Survivors want full recovery; WHY THE FUCK AREN'T YOU DELIVERING THAT?
Home-based stroke program reduces falls, improves mobility
A multidisciplinary(Useless big word, you're just trying to make it sound important!), home-based intervention significantly reduced fall rates in community-dwelling stroke survivors, achieving a 33% decrease in falls over 12 months compared with usual care.
Improvements in mobility, balance, self-efficacy, and community participation suggest that tailored exercise, home hazard reduction, and goal-directed coaching can meaningfully enhance recovery and safety for ambulatory post-stroke patients.
The findings were published in the BMJ.
“More than twice as many people with stroke have falls compared with the general older population, and they are also likely to be repeat fallers,” said lead author Lindy Clemson, University of Sydney, Sydney, Australia. “Falls after stroke can lead to serious injury and hospitalisation, delaying recovery and rehabilitation, and jeopardising long-term health and wellbeing. The decrease we saw in the rate of falls among people receiving the active intervention program was underpinned by worthwhile improvements in their mobility, balance, community participation, and self-efficacy.”
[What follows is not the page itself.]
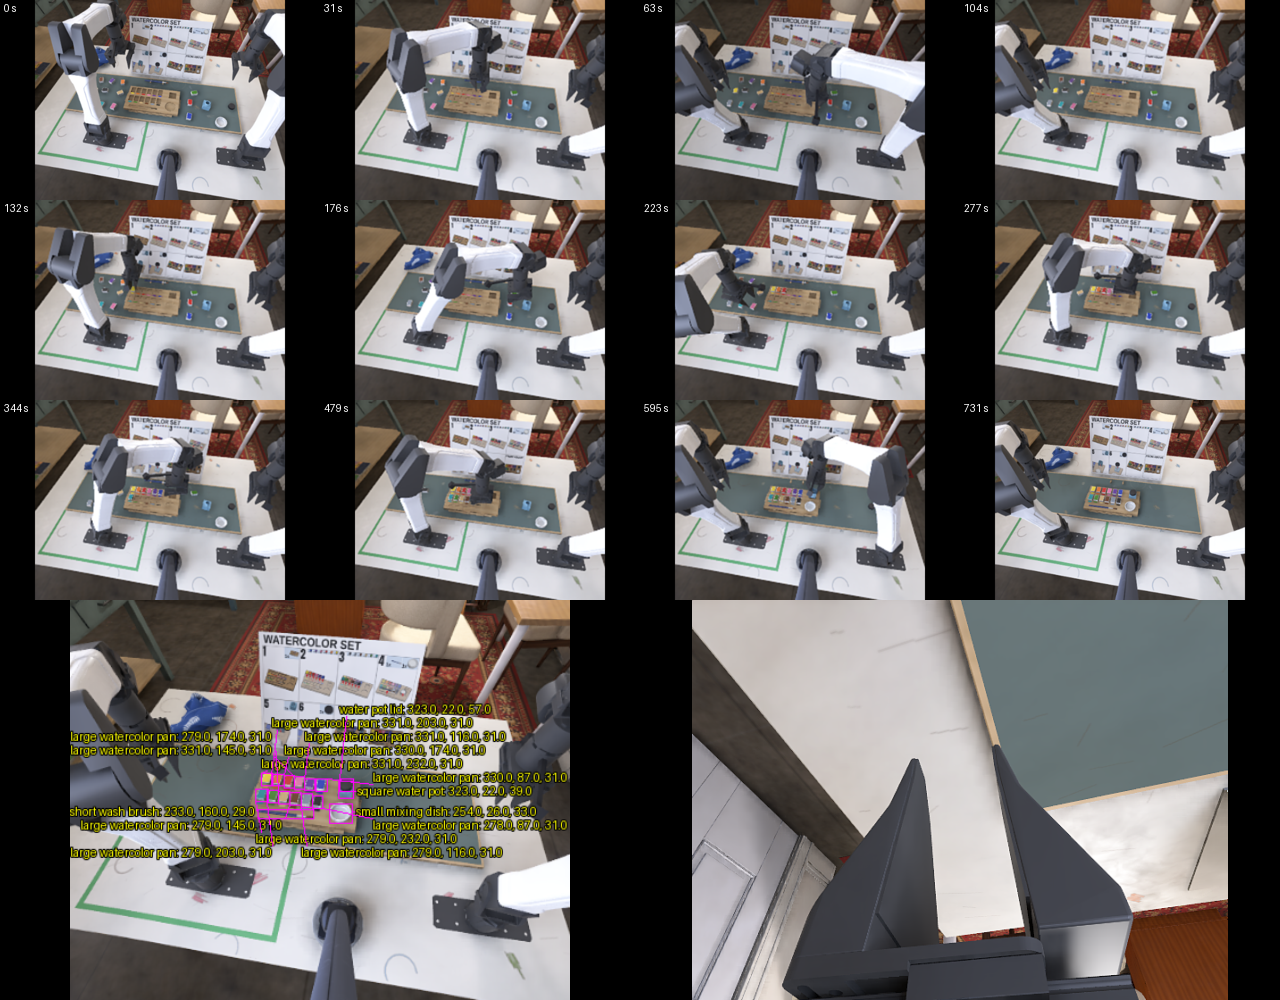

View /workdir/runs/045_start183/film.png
The study enrolled 370 adults aged >50 years who were within 5 years of a stroke and able to walk 10 metres with or without an aid. Participants were randomised to either usual care or a 6-month, 3-part intervention program delivered by a physiotherapist and an occupational therapist working together, via a series of 10 home visits and follow-up phone calls. The individualised program encompassed 3 components: (1) habit-forming exercise to improve balance and strength, embedded into daily activities, based on the Lifestyle integrated Functional Exercise (LiFE) program; (2) fall hazard reduction focused on adapting the home environment and encouraging protective behaviours to reduce risk; and (3) coaching participants towards a goal for mobility outside the home, such as walking in the park, a shopping trip or using public transport.
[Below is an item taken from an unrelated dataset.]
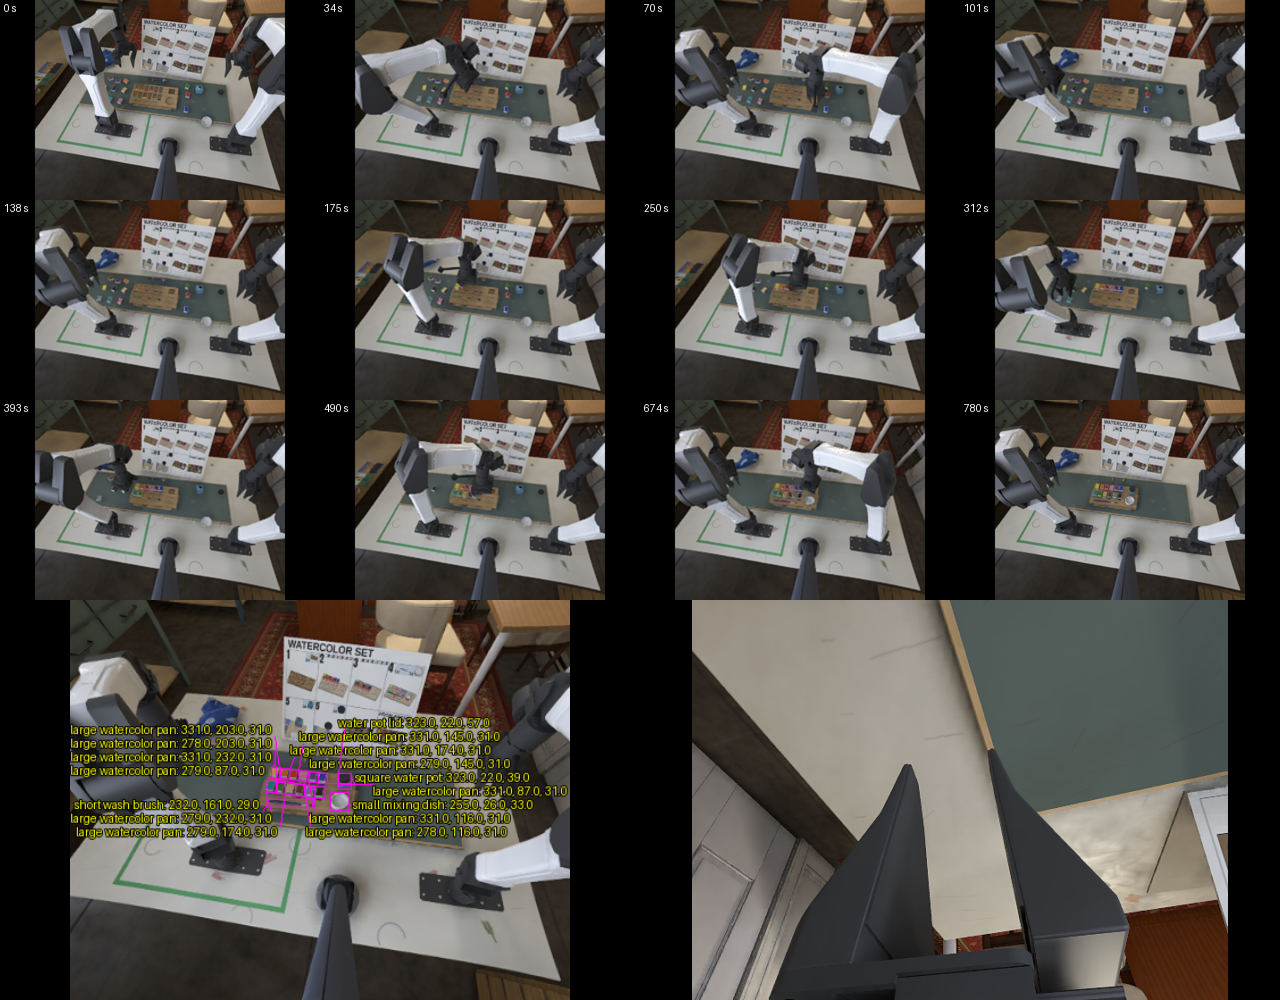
After 12 months, the intervention group experienced a 33% reduction in the rate of falls compared with usual care (P = .02). While the proportion of participants experiencing a fall did not differ significantly, those in the intervention group showed meaningful improvements in self-efficacy, mobility, balance, and community participation, indicating enhanced confidence and functional independence.
“By focusing on stroke survivors living in their communities and testing an intervention delivered in the home, we’ve ensured the intervention reflects something that can readily be implemented,” Catherine M. Dean, Macquarie University, Sydney, Australia. “We believe our world-first finding could help reduce the global burden of falls after stroke.”